ジェイルの鳥 後編
パラト歴215年 4月の末某日 五ノ刻
カルナトス村 ペレネーの泉
「けほっけほっ・・・監視塔で使わなくてよかった」
顔のあちこちが擦り剝けて痛いわ、埃で呼吸がつらいわと、自らも散々な有り様になりながらも、オレは勝ちを確信し、立ち上がる。
あの爆弾は、アトネスの花火職人から買い取った火薬で作った物だ。
元々は、下水処理施設の竣工式典で打ち上げる予定だったが、姫さんの服毒未遂事件で中止となり、在庫過多となっていた一部を譲り受けたのだ。
冒険者ギルド長のグリアムが、初めて会った時に呟いた言葉から、この世界に火薬が存在する事は察していた。
なので、EFOで爆砕系トラップを愛用していたオレは、その頃から設計図を作成し、件の事件の後、原始的な手投げ爆弾を試作したのである。
花火玉から取り出した火薬を、油を染ませたボロ布切れを芯に固め、手のひらサイズで球状の鉢植えに詰め込んだだけの簡単な物だが、街中で実験するわけにもいかず、かといって爆弾を使うほどのモンスターの討伐依頼も無かった為、ポーチの肥しになってしまっていた。
「・・・ようやく使えたと思ったら、成功率3分の1か。
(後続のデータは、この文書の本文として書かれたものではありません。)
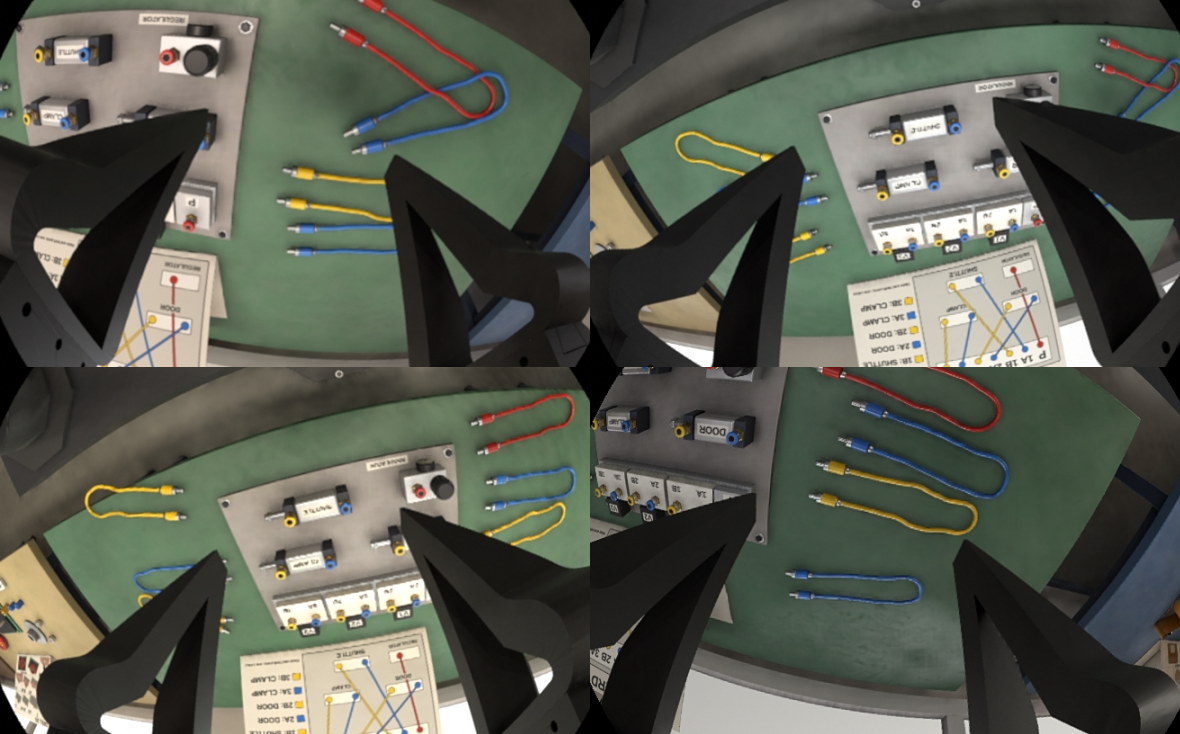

まだまだ、だなぁ」
踏み潰されて不発、羽ばたきで導火線の火が消える、とても使えたモノではない。
やはりゲームと違って、現実は厳しい。
オレはため息を一つ、気を取り直して瓦礫の山へと近づいて行く。
「さてと、今ので死ぬようなザコだったら、アテナは贈り物になんか寄越さないよな?」
黄金の手綱を手に、そろりそろりと、慎重に・・・。
すると、瓦礫の一角がゴトリと崩れ、下から鷲の頭が弱々しく出てきた。
『キュリュゥゥ・・・』
「ちょっとやりすぎたか・・・?あー、グリフォン、で良いよな?お前」
オレが問いかけると、怪物は忌々しげに俺を睨むが、コクリと肯いた。
やはり、人語を理解する知能を持っているようだ。
「お前、ここに居たのはアテナが関係しているか?オレはジェイル、あの女神様から<グルゥクス>を任じられている者だ」
『キュリッ!?』
猛禽類らしい鋭い眼が大きく開かれる。
・・・が、すぐに不服だというように、その首は左右に振られた。
「・・・もしかして、アーテナーか?」
『リュリュリ!』
その通り、とでもいうように、今度は大きく縦に振られた。
こいつもパラスと同類か。
オレは呆れて頭を抱えるが、同時に安心した。
コレが彼女からの贈り物、『翼』であることは間違いない。
黄金の手綱を、グリフォンへ見せるように掲げ、尋ねる。
「じゃあ、グリフォン。これからどうなるかは判っているよな?」
『キュル、キュルキュッキュ、キュルル』
なにやら言葉を紡いだように鳴いたが、オレには理解できない。
ただ、手綱に忌避を示さないところから、オレに降る事に異議はないようだ。
オレは瓦礫を登り、グリフォンのすぐそばまで寄る。
「・・・えっと、首にかければいいのか?」
『キュル!』
肯いたので、馬に付けるように、手綱をグリフォンの首に巻き付ける。すると・・・
『キュリュル「と契約するか?」』
「え?」
「汝、我と契約するか?と、問うたのだ」
グリフォンの鳴き声が、手綱を巻いた途端に、人間の声へと変わった。
「・・・ええっと、契約の内容は?一応法学部の出身だから、中身を確認しないでハンコ押すわけには・・・」
CMでも『事前によくご確認を』とか流れているからなあ。
「はぁ、空気の読めぬ輩め。そこは深く考えずに『そうだ』とか『応、よろしくな』とか、『我に従え』とかと返すのが王道だろうが・・・、まあいい。『我は汝の翼となり、汝の望む場所へ、可能な限り導こう。汝は我の主となり、我の望む対価を、行使せる分と相当に与えよ』」
ふむふむ、つまりは課金制のライドモンスターになるという訳か。
対価は使った分だけ発生するようだし、悪くない内容だ。
「その対価って?特別なアイテムとか、オレの生命エネルギーとか?」
「我は魔物なれど、生物でもある。飲み食いせねば死んでしまう」
「ああ、食事が必要なのか。・・・エンゲル係数どれだけ増えるだろう」
ちょっと不安要素はあるものの、許容できる範囲内でよかった。
「さてどうする?我と契約するのか、しないのか」
「・・・契約しよう、グリフォン。どうすれば成立する?」
オレが問いかけると突然、瓦礫から生えていたグリフォンの頭部が輝きだし、そのまま光の粒子へと変わる。
さらには瓦礫の下からも同様の粒子が噴出し、グリフォンが埋まっていた一角が崩落する。
「おわっ、と」
慌てて飛び降りると、それを追うように粒子は流動し、オレの足元で大型犬ほどの塊となる。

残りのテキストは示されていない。